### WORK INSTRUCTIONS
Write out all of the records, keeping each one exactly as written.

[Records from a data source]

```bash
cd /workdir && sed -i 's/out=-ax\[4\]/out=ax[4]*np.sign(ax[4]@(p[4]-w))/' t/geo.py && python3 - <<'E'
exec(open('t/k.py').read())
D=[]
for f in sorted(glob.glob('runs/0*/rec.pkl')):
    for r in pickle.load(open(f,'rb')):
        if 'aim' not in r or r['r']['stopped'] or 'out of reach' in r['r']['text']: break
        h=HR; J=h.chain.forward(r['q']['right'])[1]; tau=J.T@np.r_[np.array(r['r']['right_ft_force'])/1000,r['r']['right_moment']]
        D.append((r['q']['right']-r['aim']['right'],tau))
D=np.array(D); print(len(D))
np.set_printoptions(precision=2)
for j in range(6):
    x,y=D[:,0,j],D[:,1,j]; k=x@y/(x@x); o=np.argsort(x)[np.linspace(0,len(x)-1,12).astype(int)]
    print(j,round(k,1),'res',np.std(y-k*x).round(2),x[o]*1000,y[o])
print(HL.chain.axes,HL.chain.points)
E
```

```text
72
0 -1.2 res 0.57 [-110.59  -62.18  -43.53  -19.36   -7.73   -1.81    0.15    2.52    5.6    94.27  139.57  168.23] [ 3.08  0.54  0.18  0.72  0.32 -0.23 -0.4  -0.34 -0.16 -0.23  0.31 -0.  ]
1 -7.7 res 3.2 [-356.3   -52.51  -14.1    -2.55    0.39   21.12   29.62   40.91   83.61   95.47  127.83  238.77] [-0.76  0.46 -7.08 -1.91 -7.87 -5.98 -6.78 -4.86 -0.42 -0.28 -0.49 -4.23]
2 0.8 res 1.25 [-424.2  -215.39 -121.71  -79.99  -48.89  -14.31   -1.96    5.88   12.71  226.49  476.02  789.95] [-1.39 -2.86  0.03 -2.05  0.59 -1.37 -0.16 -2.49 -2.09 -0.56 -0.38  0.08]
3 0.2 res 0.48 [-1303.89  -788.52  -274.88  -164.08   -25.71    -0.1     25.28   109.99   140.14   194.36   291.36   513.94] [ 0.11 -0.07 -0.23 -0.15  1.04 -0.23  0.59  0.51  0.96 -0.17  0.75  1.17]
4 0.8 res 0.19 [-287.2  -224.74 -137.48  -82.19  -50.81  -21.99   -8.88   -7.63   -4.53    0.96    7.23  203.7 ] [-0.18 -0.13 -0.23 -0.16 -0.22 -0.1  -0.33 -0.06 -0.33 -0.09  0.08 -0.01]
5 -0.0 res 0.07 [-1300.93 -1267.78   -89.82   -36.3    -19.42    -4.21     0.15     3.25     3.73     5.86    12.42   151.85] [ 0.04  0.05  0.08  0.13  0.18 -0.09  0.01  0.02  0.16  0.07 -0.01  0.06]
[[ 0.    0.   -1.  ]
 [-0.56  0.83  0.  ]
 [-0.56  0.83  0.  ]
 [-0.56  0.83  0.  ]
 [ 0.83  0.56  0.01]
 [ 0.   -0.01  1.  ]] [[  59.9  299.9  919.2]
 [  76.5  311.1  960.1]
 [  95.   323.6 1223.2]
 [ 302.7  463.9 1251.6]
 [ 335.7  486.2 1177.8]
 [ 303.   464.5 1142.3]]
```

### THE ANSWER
```bash
cd /workdir && sed -i 's/out=-ax\[4\]/out=ax[4]*np.sign(ax[4]@(p[4]-w))/' t/geo.py && python3 - <<'E'
exec(open('t/k.py').read())
D=[]
for f in sorted(glob.glob('runs/0*/rec.pkl')):
    for r in pickle.load(open(f,'rb')):
        if 'aim' not in r or r['r']['stopped'] or 'out of reach' in r['r']['text']: break
        h=HR; J=h.chain.forward(r['q']['right'])[1]; tau=J.T@np.r_[np.array(r['r']['right_ft_force'])/1000,r['r']['right_moment']]
        D.append((r['q']['right']-r['aim']['right'],tau))
D=np.array(D); print(len(D))
np.set_printoptions(precision=2)
for j in range(6):
    x,y=D[:,0,j],D[:,1,j]; k=x@y/(x@x); o=np.argsort(x)[np.linspace(0,len(x)-1,12).astype(int)]
    print(j,round(k,1),'res',np.std(y-k*x).round(2),x[o]*1000,y[o])
print(HL.chain.axes,HL.chain.points)
E
```

```text
72
0 -1.2 res 0.57 [-110.59  -62.18  -43.53  -19.36   -7.73   -1.81    0.15    2.52    5.6    94.27  139.57  168.23] [ 3.08  0.54  0.18  0.72  0.32 -0.23 -0.4  -0.34 -0.16 -0.23  0.31 -0.  ]
1 -7.7 res 3.2 [-356.3   -52.51  -14.1    -2.55    0.39   21.12   29.62   40.91   83.61   95.47  127.83  238.77] [-0.76  0.46 -7.08 -1.91 -7.87 -5.98 -6.78 -4.86 -0.42 -0.28 -0.49 -4.23]
2 0.8 res 1.25 [-424.2  -215.39 -121.71  -79.99  -48.89  -14.31   -1.96    5.88   12.71  226.49  476.02  789.95] [-1.39 -2.86  0.03 -2.05  0.59 -1.37 -0.16 -2.49 -2.09 -0.56 -0.38  0.08]
3 0.2 res 0.48 [-1303.89  -788.52  -274.88  -164.08   -25.71    -0.1     25.28   109.99   140.14   194.36   291.36   513.94] [ 0.11 -0.07 -0.23 -0.15  1.04 -0.23  0.59  0.51  0.96 -0.17  0.75  1.17]
4 0.8 res 0.19 [-287.2  -224.74 -137.48  -82.19  -50.81  -21.99   -8.88   -7.63   -4.53    0.96    7.23  203.7 ] [-0.18 -0.13 -0.23 -0.16 -0.22 -0.1  -0.33 -0.06 -0.33 -0.09  0.08 -0.01]
5 -0.0 res 0.07 [-1300.93 -1267.78   -89.82   -36.3    -19.42    -4.21     0.15     3.25     3.73     5.86    12.42   151.85] [ 0.04  0.05  0.08  0.13  0.18 -0.09  0.01  0.02  0.16  0.07 -0.01  0.06]
[[ 0.    0.   -1.  ]
 [-0.56  0.83  0.  ]
 [-0.56  0.83  0.  ]
 [-0.56  0.83  0.  ]
 [ 0.83  0.56  0.01]
 [ 0.   -0.01  1.  ]] [[  59.9  299.9  919.2]
 [  76.5  311.1  960.1]
 [  95.   323.6 1223.2]
 [ 302.7  463.9 1251.6]
 [ 335.7  486.2 1177.8]
 [ 303.   464.5 1142.3]]
```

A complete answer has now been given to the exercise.